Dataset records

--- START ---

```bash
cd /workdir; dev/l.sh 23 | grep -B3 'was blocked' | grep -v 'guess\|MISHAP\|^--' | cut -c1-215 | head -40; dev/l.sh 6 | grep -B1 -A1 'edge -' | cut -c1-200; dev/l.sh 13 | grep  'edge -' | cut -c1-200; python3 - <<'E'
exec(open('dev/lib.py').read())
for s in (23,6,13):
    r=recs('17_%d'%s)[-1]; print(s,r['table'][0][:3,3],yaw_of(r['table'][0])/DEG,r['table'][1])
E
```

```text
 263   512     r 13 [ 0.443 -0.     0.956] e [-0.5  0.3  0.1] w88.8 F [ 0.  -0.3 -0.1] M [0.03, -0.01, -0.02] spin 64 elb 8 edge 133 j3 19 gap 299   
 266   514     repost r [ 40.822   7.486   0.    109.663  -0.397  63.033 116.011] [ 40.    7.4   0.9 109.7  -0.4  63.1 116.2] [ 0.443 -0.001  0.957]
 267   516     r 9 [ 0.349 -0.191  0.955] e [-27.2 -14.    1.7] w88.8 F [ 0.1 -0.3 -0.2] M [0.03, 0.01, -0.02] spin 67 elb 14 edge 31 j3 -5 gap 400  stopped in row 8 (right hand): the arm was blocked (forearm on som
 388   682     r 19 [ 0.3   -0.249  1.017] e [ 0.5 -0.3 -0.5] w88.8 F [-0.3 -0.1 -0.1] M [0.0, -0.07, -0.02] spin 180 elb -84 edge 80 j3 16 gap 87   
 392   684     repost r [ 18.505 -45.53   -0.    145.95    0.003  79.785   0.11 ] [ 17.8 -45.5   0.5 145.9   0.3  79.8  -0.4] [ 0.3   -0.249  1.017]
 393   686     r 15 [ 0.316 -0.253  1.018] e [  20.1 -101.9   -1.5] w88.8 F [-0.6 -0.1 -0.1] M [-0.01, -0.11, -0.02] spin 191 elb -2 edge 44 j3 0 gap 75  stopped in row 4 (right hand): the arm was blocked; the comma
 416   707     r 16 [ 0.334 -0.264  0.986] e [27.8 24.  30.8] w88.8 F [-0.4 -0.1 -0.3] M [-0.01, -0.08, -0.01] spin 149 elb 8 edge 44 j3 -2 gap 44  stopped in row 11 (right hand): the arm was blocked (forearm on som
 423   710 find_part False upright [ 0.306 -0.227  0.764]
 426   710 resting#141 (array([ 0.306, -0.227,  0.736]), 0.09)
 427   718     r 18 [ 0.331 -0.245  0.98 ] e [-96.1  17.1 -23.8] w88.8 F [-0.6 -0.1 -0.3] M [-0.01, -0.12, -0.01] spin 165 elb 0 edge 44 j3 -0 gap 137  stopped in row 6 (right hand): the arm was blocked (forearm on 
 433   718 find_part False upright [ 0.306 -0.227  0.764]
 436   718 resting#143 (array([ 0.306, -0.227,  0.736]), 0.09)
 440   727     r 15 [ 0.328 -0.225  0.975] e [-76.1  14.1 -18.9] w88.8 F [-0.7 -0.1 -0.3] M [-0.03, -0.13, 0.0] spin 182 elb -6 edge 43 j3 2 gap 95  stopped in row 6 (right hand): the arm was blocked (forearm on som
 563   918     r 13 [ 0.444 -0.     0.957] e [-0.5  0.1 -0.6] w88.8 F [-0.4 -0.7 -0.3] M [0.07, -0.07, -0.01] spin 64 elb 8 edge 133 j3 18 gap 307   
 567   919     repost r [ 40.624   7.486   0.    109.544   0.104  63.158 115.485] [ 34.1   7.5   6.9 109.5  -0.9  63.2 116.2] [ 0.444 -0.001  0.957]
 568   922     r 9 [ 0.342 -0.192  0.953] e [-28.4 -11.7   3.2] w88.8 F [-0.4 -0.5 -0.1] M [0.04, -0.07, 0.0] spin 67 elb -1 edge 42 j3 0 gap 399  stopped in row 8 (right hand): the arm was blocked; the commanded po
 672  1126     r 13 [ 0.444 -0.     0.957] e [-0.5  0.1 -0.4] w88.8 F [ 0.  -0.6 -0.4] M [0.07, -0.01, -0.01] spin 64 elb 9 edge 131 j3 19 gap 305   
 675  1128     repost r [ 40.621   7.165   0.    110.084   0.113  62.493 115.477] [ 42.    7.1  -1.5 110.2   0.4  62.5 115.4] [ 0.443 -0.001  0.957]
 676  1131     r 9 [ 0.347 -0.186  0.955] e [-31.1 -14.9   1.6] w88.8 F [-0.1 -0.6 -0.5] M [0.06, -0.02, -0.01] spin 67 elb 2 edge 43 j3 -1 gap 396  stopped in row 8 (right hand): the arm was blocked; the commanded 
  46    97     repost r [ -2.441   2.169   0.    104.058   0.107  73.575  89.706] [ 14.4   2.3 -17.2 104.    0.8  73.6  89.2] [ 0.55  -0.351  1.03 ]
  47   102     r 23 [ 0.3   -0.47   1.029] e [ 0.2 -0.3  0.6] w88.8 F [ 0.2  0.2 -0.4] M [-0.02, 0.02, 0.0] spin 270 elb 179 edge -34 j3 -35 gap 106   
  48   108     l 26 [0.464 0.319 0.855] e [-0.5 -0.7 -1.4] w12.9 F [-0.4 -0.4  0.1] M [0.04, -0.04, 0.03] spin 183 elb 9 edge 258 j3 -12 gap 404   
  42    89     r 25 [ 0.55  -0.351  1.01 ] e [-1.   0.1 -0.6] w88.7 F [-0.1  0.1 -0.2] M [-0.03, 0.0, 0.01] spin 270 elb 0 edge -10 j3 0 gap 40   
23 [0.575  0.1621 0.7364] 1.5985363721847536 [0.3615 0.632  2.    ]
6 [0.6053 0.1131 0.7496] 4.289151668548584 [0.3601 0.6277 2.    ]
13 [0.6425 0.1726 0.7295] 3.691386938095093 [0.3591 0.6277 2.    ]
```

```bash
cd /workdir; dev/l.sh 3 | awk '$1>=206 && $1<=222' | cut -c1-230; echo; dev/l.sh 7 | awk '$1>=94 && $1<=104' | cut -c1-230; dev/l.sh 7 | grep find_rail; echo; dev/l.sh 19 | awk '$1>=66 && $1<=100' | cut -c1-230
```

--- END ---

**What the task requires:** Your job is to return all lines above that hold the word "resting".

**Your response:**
 426   710 resting#141 (array([ 0.306, -0.227,  0.736]), 0.09)
 436   718 resting#143 (array([ 0.306, -0.227,  0.736]), 0.09)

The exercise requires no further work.